Os vinhos rosés são em geral versáteis, porque se apresentam como uma boa opção de bebida para os dias mais quentes — a temperatura média nos primeiros dez dias de dezembro em São Paulo foi de 31,1 graus! — e podem fazer bom papel tanto como aperitivo como acompanhando pratos mais leves, como pescados, massas com molhos delicados e até frituras.

Já que está um calorão danado lá fora e como estamos a poucos dias do verão, aproveito para indicar cinco rótulos rosés — três dos quais degustei recentemente — que valem a pena ser degustados, e sem que nenhum nariz fique torcido.

Cà’del’Bosco Cuvée Prestige Rosé DOCG (R$ 268,65, na Mistral): é um grande símbolo da bela região da Franciacorta, na Lombardia, norte da Itália, que destaca justamente pela produção de espumantes. Feito com uvas chardonnay (brancas), essa edição especial, digamos assim, tem produção limitada. Em sua produção são acrescidos vinhos de outras safras. Um vinhaço, para ser bebido em grandes (ou pequenas, por que não?) comemorações.

 

Ercavio Tempranillo Rosado 2010 (R$ 41,40, na Decanter): boa opção custo-benefício, esse rosé espanhol é produzido com uvas tempranillo na região de Castilla – Toledo. Ganhou 87/100 pontos do crítico americano Robert Parker. O aroma discreto esconde um sabor bem gostoso de frutas vermelhas, em especial morango. Vai muito bem com uma paella.

 

Les Hauts de Janeil Rosé (R$ 44, na Zahil): Trata-se de uma espécie de repaginação do Rosé Les Bateaux.

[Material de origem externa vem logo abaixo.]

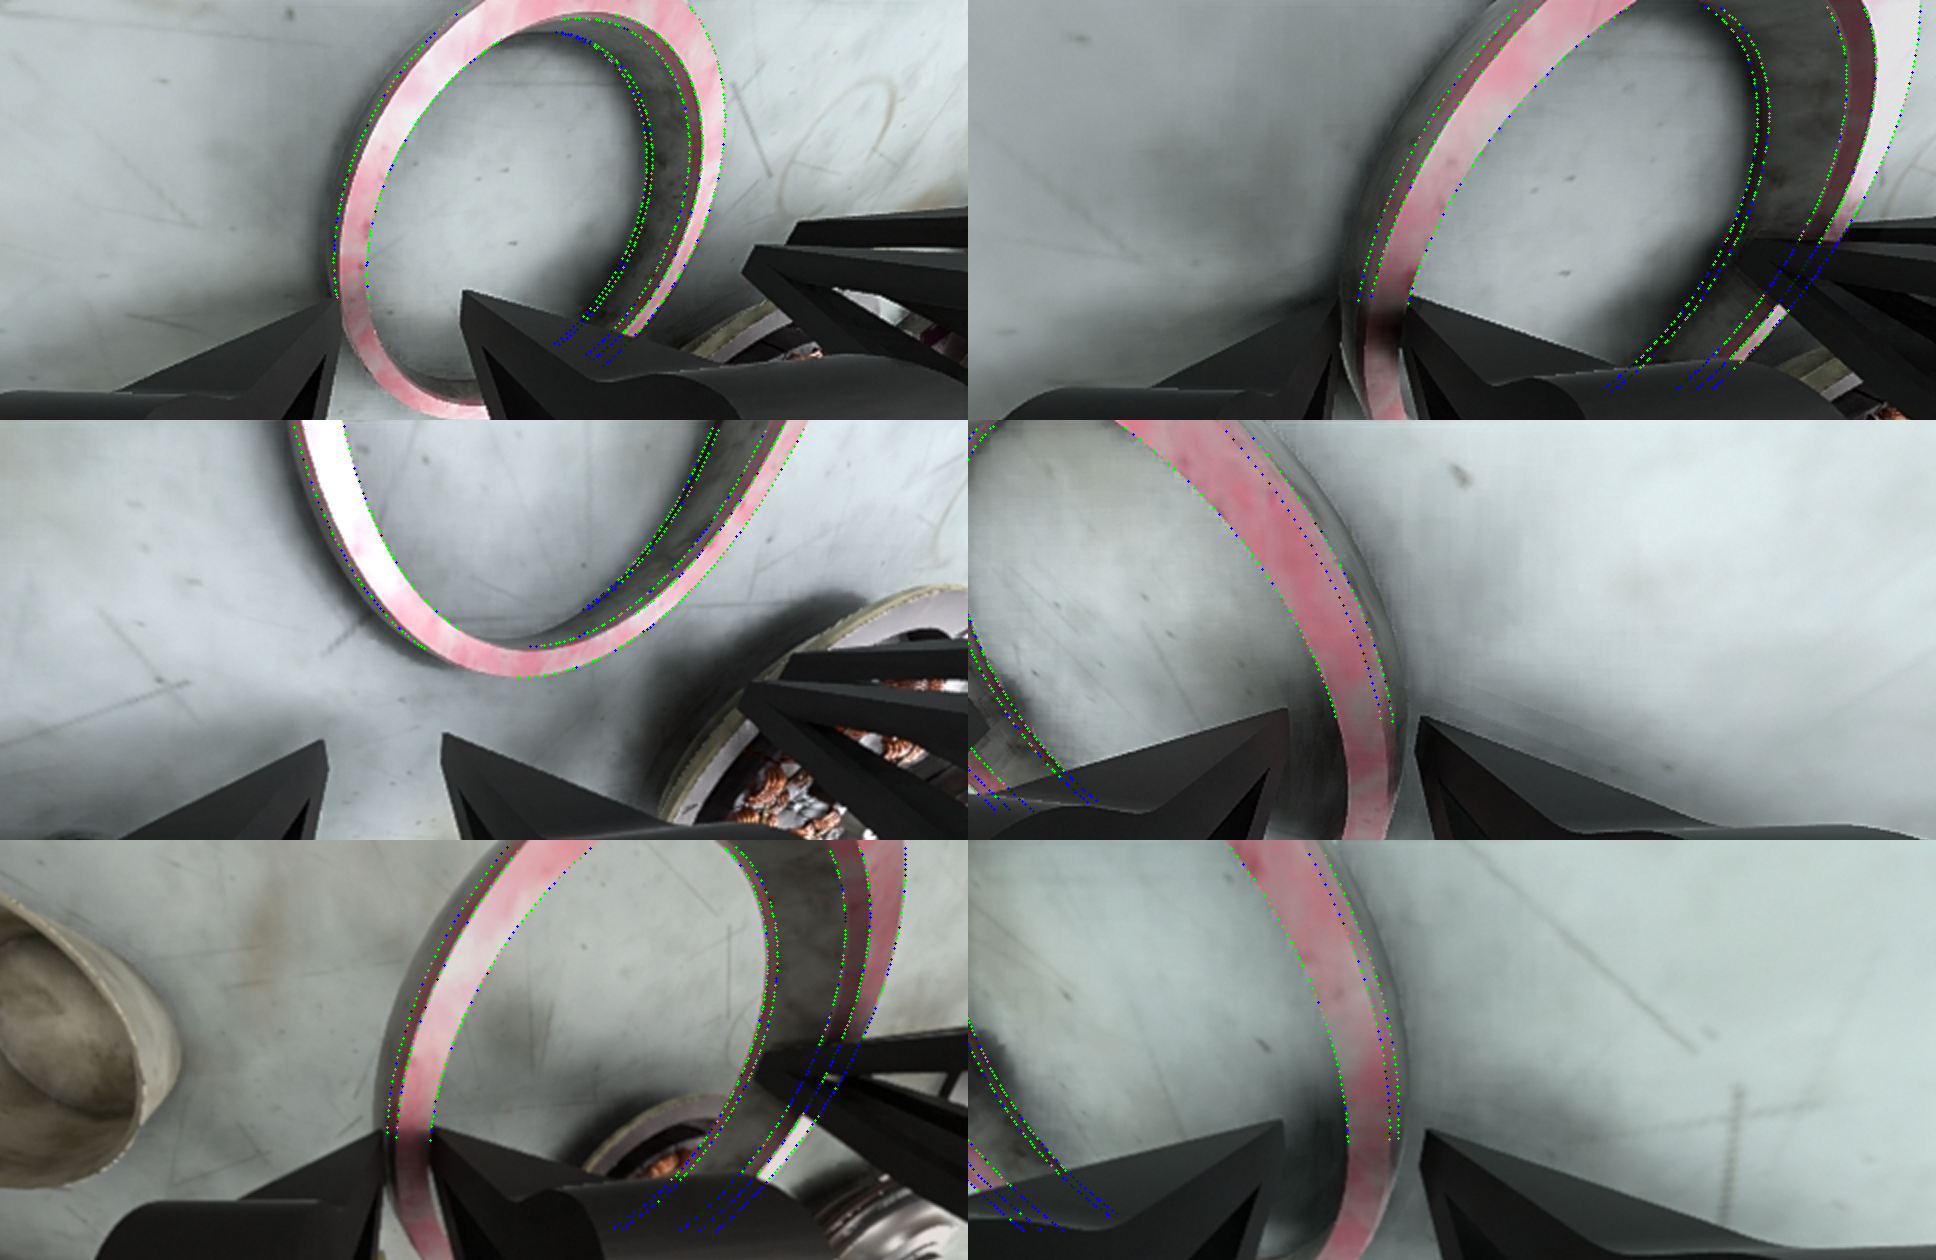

Apesar da mudança de nome e da apresentação (a garrafa tem agora formato bordalês), mantém-se como boa opção de preço-qualidade. É produzido na região do Languedoc, sul da França, com uvas syrah.

Janeil rosé: ótima relação preço-qualidade (R$ 44)

 

Paul Bur Rosé (R$ 59, na Zahil): ótimo custo-benefício, esse espumante francês é produzido com as uvas tempranillo (de origem espanhola) e grenache. Gosto tanto desse vinho que foi o escolhido para embalar a festança do meu casório. No caso, escolhi a versão brut.

 

Whispering Angel 2011 (R$ 129,90 na Todovino Interfood): os  rosés produzidos pelo Chateau D’Esclans são os melhores que tomei nos últimos dois ou três anos. O céu é o limite — na verdade, o limite pode ser os R$ 320,90 do top dessa vinícola, o Les Clans 2009 —, mas eu me contentaria e muito com o vinho de entrada, o Whispering Angel. Produzido no mais antigo chateau da Provence, datado de 1201, esse vinho é feito como os brancos da Borgonha, ou seja, as uvas são colhidas à noite e refrigeradas a 6 graus até chegarem à adega para a vinificação. Um vinho realmente especial.